Page last updated at 08:03 GMT, Monday, 21 August 2006 09:03 UK

Cancer drug refusal 'major blow'

The drug is marketed under the name Erbitux

A decision to allow patients in Wales to get a "lifeline" bowel cancer drug - which add around five months to their lives - is likely to be overturned.

Health Minister Brian Gibbons approved the use of cetuximab in June, making Welsh patients the first in the UK to receive the drug.

But the UK's health watchdog said on Monday it would not recommend its use as it was not cost effective.

Oncologist Professor John Wagstaff said the decision was a "significant blow".

Cetuximab can delay the spread of advanced cancer and shrink tumours. It is prescribed to patients when all other forms of cancer therapy have failed.
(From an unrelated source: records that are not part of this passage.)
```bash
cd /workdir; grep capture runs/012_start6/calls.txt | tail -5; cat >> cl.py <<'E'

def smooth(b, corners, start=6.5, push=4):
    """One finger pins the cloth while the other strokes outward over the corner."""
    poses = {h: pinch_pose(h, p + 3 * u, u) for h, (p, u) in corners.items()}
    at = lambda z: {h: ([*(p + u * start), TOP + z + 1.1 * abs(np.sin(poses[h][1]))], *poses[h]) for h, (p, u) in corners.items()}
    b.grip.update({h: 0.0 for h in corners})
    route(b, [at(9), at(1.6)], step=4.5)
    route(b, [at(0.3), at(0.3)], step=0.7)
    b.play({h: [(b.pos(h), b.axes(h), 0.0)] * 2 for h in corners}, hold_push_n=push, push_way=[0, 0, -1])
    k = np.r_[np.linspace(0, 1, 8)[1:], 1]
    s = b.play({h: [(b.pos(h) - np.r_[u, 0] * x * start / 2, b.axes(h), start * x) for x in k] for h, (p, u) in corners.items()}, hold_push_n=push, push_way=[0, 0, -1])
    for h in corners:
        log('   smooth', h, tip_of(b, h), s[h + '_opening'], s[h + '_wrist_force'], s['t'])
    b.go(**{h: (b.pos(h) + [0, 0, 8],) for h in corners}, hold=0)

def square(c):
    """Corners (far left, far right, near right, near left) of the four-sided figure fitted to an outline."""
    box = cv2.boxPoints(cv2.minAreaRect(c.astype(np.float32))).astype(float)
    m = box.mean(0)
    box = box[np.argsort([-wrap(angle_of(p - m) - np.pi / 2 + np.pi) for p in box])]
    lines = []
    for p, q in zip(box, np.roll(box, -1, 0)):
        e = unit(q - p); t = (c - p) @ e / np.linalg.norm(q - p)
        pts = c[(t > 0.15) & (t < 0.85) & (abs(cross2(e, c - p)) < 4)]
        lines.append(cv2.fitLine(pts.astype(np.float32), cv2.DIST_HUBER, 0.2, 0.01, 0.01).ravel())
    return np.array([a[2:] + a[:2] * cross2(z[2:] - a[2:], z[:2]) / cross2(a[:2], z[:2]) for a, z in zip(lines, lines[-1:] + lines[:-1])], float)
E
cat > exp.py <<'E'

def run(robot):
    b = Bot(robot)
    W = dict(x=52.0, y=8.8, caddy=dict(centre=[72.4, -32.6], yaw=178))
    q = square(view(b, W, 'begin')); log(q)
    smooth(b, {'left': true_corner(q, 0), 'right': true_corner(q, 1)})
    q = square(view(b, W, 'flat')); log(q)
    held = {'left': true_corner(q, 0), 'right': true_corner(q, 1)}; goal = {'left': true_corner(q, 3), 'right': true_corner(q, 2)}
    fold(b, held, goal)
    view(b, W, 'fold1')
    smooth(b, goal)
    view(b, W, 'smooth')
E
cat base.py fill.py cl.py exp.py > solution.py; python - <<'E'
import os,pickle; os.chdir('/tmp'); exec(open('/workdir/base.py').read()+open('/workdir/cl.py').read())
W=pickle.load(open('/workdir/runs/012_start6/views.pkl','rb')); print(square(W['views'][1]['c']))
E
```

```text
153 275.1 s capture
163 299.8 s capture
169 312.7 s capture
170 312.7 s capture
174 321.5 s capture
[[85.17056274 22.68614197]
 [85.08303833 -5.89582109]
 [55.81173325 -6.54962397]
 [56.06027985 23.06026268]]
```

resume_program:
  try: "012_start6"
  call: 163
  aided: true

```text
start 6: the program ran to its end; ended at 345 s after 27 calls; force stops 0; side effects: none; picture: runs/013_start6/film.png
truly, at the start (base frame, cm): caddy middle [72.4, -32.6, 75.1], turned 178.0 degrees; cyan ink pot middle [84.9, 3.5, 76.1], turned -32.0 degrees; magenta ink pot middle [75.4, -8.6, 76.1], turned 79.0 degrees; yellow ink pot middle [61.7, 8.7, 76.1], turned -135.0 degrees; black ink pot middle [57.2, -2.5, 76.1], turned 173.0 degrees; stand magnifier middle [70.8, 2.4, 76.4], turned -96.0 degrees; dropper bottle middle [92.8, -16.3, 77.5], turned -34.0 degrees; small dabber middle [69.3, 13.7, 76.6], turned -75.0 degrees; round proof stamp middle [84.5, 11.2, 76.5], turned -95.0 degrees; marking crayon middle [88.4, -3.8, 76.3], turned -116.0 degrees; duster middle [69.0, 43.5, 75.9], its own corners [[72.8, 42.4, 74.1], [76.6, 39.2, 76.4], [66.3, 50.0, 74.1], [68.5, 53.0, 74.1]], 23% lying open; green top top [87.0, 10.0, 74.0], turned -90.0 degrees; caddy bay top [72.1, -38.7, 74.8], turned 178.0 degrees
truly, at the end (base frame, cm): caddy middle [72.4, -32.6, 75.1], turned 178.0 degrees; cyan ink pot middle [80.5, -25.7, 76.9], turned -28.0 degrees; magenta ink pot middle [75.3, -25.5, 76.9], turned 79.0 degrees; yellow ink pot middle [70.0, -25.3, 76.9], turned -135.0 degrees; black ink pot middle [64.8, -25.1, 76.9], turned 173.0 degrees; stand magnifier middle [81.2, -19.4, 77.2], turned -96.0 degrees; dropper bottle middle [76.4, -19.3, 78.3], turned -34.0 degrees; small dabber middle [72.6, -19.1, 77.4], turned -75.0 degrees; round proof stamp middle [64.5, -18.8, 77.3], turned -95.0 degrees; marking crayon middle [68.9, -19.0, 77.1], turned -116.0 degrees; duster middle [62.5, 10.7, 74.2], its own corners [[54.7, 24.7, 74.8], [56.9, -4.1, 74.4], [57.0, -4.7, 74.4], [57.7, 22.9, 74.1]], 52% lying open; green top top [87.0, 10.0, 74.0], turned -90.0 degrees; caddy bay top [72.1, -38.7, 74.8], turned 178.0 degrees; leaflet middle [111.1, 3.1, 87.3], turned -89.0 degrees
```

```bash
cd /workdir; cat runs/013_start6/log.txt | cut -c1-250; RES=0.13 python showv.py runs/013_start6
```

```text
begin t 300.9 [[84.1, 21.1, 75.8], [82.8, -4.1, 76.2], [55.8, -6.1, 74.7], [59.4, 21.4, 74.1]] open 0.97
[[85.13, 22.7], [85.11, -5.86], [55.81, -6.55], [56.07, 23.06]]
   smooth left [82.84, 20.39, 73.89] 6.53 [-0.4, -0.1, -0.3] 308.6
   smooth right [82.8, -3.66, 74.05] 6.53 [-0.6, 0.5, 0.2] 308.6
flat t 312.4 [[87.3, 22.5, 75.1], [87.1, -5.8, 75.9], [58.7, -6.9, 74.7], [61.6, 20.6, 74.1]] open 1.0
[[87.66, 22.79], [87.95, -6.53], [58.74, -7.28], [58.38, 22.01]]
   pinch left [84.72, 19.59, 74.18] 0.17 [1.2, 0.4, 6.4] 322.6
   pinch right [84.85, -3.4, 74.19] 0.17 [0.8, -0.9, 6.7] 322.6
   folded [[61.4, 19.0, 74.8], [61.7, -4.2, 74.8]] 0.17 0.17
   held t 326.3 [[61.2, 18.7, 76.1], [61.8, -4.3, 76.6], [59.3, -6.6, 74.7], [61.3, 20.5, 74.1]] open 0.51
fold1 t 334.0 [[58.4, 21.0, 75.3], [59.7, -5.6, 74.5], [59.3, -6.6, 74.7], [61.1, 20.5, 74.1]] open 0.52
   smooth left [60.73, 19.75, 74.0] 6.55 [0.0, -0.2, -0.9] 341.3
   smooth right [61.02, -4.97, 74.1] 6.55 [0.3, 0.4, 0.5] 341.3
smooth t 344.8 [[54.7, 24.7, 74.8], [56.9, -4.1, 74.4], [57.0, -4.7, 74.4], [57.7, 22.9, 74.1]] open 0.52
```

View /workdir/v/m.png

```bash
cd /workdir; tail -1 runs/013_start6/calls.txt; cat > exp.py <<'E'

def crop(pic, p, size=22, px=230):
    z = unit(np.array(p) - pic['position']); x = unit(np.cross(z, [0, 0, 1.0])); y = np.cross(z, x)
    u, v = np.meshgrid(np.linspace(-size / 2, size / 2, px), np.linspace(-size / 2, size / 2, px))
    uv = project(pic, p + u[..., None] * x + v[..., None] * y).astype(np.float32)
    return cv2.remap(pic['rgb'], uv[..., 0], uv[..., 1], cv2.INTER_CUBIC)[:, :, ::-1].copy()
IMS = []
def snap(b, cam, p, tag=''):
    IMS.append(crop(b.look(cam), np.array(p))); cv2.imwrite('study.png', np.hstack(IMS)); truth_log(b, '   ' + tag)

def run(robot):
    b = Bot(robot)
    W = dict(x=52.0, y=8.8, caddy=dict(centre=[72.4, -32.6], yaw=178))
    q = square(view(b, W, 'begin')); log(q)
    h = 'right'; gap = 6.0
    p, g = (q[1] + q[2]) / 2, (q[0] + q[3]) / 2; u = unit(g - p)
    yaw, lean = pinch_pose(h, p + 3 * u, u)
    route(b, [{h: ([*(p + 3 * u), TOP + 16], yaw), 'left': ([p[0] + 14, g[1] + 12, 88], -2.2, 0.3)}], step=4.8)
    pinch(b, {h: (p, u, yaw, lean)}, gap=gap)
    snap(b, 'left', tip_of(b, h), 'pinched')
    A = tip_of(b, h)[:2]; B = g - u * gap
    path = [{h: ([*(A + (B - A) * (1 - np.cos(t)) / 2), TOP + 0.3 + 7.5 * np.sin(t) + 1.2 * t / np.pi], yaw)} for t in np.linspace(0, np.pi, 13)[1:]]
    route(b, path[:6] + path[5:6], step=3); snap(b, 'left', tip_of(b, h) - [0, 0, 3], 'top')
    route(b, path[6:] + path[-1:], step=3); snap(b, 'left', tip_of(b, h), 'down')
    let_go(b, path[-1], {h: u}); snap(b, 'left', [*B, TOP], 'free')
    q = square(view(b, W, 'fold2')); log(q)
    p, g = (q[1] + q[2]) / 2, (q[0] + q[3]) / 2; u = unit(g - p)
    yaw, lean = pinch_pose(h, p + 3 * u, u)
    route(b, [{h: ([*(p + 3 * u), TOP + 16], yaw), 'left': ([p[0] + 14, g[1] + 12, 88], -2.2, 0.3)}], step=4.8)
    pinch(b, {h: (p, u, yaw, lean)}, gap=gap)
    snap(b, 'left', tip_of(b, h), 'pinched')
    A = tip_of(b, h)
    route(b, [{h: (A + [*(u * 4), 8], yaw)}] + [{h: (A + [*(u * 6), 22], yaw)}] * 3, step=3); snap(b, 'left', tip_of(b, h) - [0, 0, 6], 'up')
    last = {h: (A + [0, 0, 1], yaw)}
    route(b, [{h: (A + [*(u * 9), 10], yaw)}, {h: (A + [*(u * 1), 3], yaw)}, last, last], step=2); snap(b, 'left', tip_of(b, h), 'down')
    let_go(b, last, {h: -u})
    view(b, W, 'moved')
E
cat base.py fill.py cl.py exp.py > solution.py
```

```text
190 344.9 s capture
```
Not to make these drugs routinely available on the NHS to appropriate patients is a scandal
Hilary Whittaker, Beating Bowel Cancer

In Wales, suitable patients can currently receive 18 weeks of treatment on the NHS, costing £600 a week.

But The National Institute for Health and Clinical Excellence (Nice) has published final recommendations which conclude the treatment is not "a good use of scarce NHS resources".

Deputy chief executive Andrea Sutcliffe said: "The evidence available on cetuximab does not compare it to current standard treatment and therefore we are not able to assess whether it is any better than existing treatments or whether the NHS could justify spending money on the drug."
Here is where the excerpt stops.